See vol. iii. of the present edition (Glasgow, 1901), p. 53, n. 3. It has often been questioned whether Barahona de Soto ever wrote a Second Part of the Angélica. Since the publication of the Diálogos de la Montería (Madrid, 1890) by the Sociedad de Bibliófilos Españoles, under the editorship of Sr. D. Francisco R. de Uhagón, it seems practically certain that he at all events began the Second Part, if he did not finish it. The Diálogos de la Montéria contain numerous passages quoted from the Second Part; and in a biographical, bibliographical and critical study, which Sr.

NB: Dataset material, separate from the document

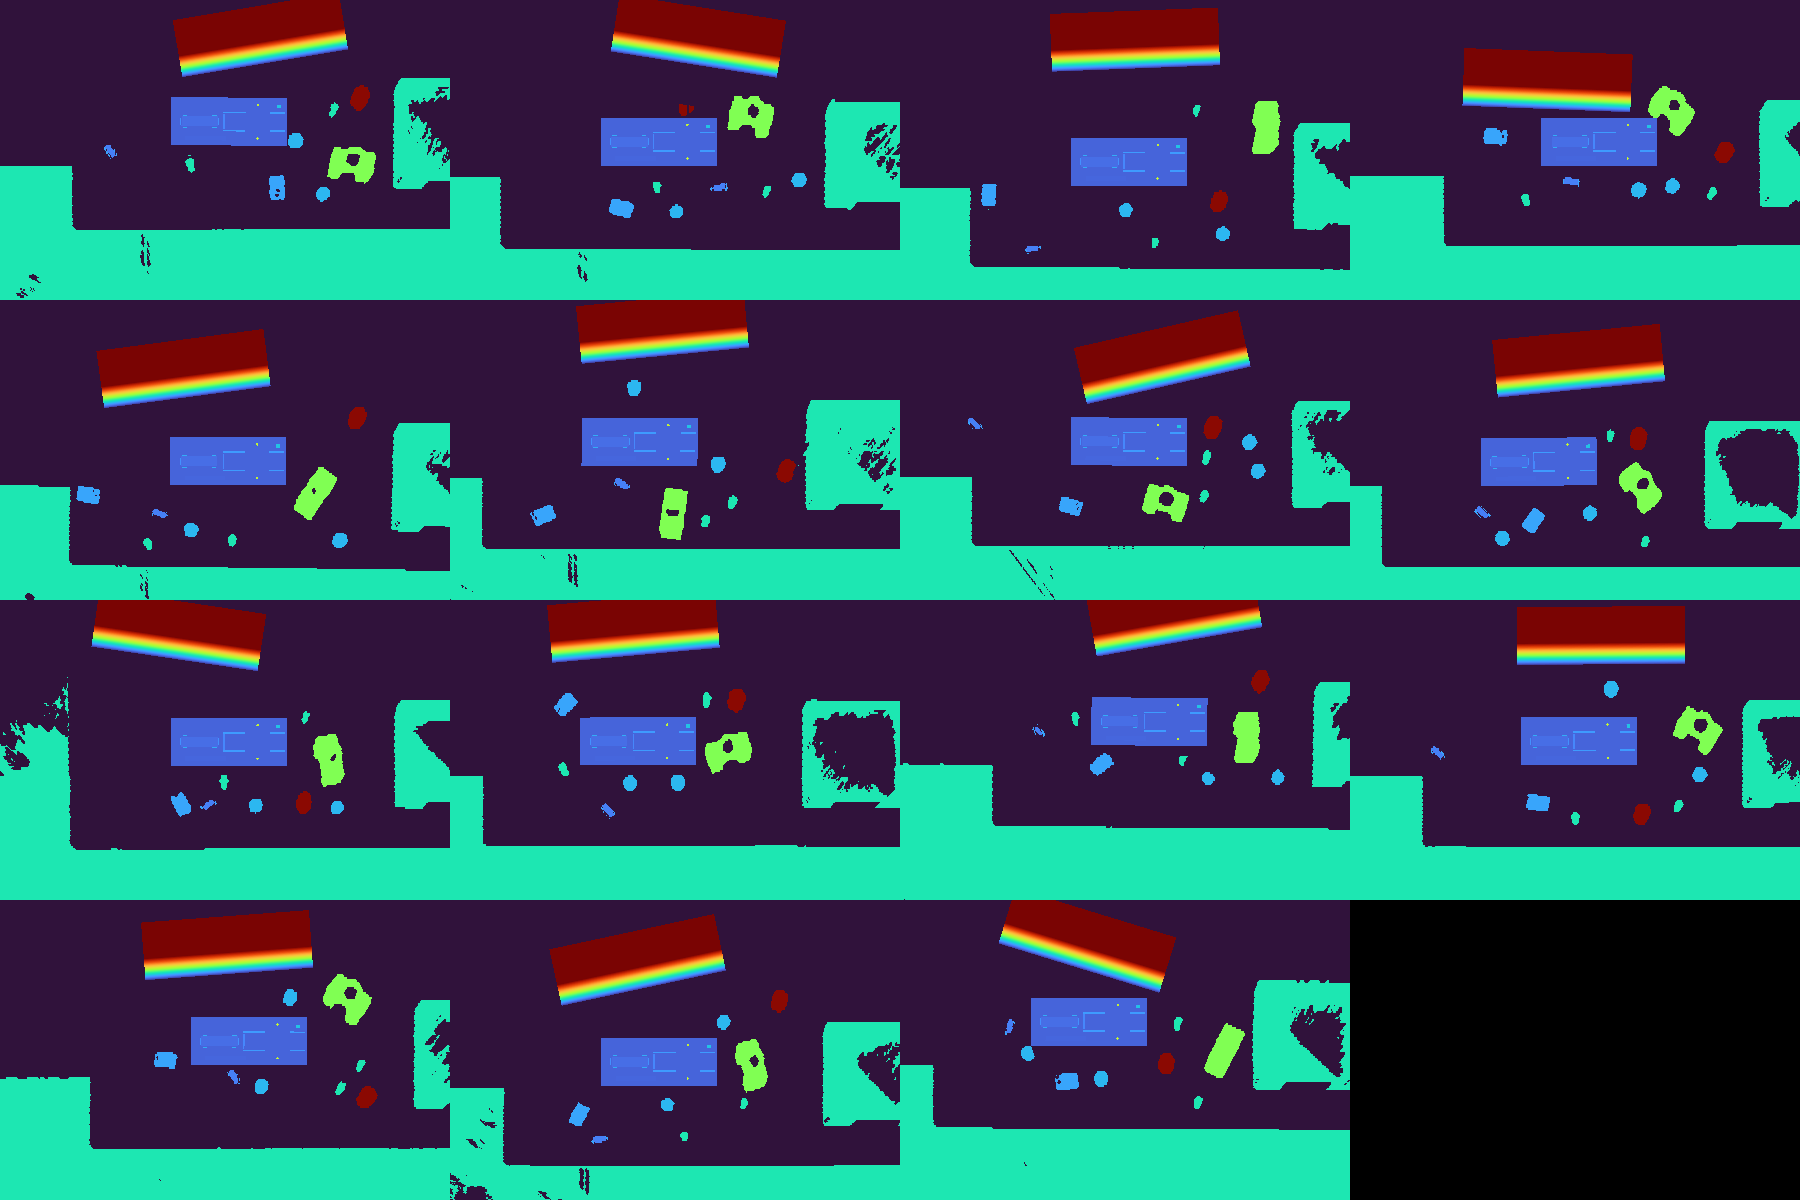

D. Francisco Rodríguez Marín is now correcting for the press, it will be shown that Barahona de Soto was, in all probability, himself the author of these Diálogos.

[177] A sonnet by Francisco de Terrazas figures in Pedro Espinosa's Floresta de poetas ilustres de España: three more sonnets by Terrazas will be found in Gallardo, vol. i., op. cit., cols. 1003-1007.

[178] Barrera does not help us to discover anything of Martínez de Ribera, who may have published in the Indies.

[179] Barrera vaguely infers from the text that Alonso Picado was a native of Peru.

[180] Alonso de Estrada is conjectured by Barrera to have been born in the Indies.

[181] Nothing seems to be known of Avalos y de Ribera.

[182] I have never met with any of Sancho de Ribera's writings: a sonnet to him is found among Garcés's translations from Petrarch: see note 68.